Harry’s attendance could be his opportunity to fix the ‘deep damage’ caused by his and Meghan’s sit-down with Oprah, royal experts said, as he spoke to senior members of the royal family ahead of his return to the UK. The duke will be taken to St George’s Chapel at Windsor Castle on a Land Rover he helped design and will be followed by pallbearers from the Royal Marines, Regiments, Corps and Air Stations. Just behind the Land Rover, the Prince of Wales and other members of the family, likely to be the duke’s other children and some of his grandchildren including Harry and William, will proceed on foot.
Whether the unity will prove more than a public appearance remains to be seen, but some royal sources believe that the brothers’ first meeting for more than a year could lead to some kind of settlement. According to a source: "He said he wants to be with everyone and was already making arrangements to come home." William is said to have been offended by claims of racism in Harry and Meghan's interview with Oprah. He is assumed to be particularly hurt by Meghan's allegation that his wife Kate made her cry during a bridesmaid's dress fitting.
Cardinal Vincent Nichols, the head of the Catholic Church in England and Wales, said gathering for Philip's funeral could allow the family to have "a comparative bit of privacy" together. He told Times Radio: "I think there might be a bit of consolation in it for the royal family actually because it just gives them a chance to be close and to have a comparative bit of privacy.
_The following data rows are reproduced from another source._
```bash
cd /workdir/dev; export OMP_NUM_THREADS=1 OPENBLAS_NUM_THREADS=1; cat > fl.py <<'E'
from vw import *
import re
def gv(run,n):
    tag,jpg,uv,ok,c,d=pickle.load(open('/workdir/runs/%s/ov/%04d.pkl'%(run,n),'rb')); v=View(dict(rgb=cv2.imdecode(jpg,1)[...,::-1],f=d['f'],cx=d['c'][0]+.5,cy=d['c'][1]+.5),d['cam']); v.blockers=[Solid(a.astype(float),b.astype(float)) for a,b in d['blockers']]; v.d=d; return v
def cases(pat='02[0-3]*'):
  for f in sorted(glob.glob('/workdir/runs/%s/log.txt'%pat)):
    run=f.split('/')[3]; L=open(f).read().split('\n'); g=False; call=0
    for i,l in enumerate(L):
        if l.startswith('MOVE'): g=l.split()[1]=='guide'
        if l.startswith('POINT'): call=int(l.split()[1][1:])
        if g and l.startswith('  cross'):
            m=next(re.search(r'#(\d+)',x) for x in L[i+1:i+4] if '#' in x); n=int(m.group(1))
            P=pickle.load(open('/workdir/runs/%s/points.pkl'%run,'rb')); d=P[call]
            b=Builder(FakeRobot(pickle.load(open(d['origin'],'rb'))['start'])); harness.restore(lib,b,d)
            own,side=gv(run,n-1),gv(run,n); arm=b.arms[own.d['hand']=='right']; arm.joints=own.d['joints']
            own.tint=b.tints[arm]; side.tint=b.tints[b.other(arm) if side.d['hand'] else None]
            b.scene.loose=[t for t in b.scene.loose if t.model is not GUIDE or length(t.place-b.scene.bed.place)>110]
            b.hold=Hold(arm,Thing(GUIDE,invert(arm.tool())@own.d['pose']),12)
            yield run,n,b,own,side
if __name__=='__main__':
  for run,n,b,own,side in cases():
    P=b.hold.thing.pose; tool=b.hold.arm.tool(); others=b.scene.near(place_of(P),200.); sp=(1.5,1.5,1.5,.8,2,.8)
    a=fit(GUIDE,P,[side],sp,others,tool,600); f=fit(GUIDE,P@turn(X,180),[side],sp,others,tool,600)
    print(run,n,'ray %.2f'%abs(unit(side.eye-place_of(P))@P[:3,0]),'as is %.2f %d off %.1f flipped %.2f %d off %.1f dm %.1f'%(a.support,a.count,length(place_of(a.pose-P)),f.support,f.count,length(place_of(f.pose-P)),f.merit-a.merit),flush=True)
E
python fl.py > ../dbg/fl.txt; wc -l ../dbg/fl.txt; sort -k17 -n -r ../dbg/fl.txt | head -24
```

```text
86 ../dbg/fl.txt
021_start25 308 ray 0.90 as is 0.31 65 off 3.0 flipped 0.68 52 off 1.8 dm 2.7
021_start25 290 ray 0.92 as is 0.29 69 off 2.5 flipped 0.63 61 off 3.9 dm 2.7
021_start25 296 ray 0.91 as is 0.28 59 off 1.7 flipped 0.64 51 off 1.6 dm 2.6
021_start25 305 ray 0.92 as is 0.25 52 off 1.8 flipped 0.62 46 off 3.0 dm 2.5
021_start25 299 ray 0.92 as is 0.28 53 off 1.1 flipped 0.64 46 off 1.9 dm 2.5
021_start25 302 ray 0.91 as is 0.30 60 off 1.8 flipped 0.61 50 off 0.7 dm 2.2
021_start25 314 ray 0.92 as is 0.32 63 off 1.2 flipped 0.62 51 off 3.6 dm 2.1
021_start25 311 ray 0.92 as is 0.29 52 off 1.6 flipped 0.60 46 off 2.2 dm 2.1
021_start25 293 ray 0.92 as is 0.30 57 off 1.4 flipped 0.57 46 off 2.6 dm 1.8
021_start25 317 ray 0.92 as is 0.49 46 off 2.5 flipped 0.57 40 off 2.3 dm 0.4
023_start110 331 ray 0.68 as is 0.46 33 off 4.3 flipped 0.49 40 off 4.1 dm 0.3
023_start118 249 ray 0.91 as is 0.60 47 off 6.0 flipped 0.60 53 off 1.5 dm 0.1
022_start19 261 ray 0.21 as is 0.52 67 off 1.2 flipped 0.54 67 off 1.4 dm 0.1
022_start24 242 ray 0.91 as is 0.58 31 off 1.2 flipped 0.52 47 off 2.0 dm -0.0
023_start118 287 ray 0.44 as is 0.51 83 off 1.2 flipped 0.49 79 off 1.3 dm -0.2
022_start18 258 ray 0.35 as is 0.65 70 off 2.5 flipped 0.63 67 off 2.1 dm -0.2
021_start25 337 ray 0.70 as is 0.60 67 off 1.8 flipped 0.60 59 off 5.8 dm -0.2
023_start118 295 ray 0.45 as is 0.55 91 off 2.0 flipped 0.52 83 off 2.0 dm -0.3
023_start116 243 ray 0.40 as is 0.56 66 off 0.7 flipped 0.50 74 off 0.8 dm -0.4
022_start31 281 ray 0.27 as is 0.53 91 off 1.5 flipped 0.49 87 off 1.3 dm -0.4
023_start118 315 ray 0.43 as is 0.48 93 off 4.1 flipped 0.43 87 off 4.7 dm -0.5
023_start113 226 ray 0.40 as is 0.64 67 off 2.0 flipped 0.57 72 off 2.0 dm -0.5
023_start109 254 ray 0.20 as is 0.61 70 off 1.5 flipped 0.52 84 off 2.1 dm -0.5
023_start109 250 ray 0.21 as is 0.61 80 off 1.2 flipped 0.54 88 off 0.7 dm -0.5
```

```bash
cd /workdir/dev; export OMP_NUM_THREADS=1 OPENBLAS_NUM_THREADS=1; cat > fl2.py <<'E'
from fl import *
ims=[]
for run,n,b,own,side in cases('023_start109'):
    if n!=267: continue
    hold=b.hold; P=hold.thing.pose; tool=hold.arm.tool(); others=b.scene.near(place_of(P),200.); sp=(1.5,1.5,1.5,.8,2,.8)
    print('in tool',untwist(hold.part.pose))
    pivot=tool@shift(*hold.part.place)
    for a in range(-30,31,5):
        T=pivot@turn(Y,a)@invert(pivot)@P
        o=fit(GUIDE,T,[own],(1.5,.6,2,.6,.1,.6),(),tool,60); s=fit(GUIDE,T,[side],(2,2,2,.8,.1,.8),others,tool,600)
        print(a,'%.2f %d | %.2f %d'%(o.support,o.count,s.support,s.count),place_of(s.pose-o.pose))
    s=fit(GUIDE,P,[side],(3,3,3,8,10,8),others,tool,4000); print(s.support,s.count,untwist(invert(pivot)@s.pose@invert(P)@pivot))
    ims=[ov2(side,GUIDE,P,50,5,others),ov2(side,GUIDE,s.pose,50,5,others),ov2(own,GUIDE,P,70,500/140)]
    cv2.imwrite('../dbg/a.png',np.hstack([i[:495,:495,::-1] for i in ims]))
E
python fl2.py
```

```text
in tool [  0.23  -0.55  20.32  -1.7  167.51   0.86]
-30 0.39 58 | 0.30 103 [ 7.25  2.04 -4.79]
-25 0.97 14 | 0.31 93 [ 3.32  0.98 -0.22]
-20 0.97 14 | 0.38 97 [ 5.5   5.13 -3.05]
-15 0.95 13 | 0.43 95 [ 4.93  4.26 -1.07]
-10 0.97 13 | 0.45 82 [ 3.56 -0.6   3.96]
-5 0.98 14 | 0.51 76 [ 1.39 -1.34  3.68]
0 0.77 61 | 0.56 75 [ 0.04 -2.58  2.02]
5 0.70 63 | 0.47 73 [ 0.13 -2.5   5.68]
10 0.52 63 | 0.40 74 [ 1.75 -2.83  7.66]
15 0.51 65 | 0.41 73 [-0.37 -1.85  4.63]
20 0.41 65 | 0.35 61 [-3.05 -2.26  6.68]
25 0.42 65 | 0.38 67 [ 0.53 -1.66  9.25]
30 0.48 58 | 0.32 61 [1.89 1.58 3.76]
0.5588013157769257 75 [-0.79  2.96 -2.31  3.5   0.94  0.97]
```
Obviously, the whole ceremony will be watched by everybody but you think of the complexities of the dynamics in that family and we have to think of Harry, so far away. I'm sure he'll come but not being, the whole time, in the public eye might just help. Many a family gather and get over tension and broken relationships at the time of a funeral. Something very profound unites them all again. And that would be true for this family, I'm sure."
Speaking of William's reunion with his brother, a source told the Mail on Sunday, April 11: "All eyes will be on William and Harry at the funeral. This is the first time we're going to see them together since Harry and Meghan left for their new life in America. There has been so much bad blood but everyone is hoping that, perhaps, this will mark the beginning of a reconciliation." The source added that, even though tensions have been "high", the royal family are "united in grief".
"Harry was told the news about his grandfather at the same time as other members of the family." The source added: "They say a picture is worth a thousand words. Everyone will be watching the funeral closely to see the body language between the brothers."
Following their mother's death in 1997, William and Harry walked behind her coffin as it made its way to Westminster Abbey. Journalist Penny Junor told Mail Online: "My hope is that if something good can come out of the duke's death, it will be that it brings the family together. But clearly, there is a lot of hurt on all sides, and I imagine they will all be feeling apprehensive about seeing one another again. With luck, their desire to support the Queen and pull together for her sake, which I am sure is what the duke would have wanted, will win the day."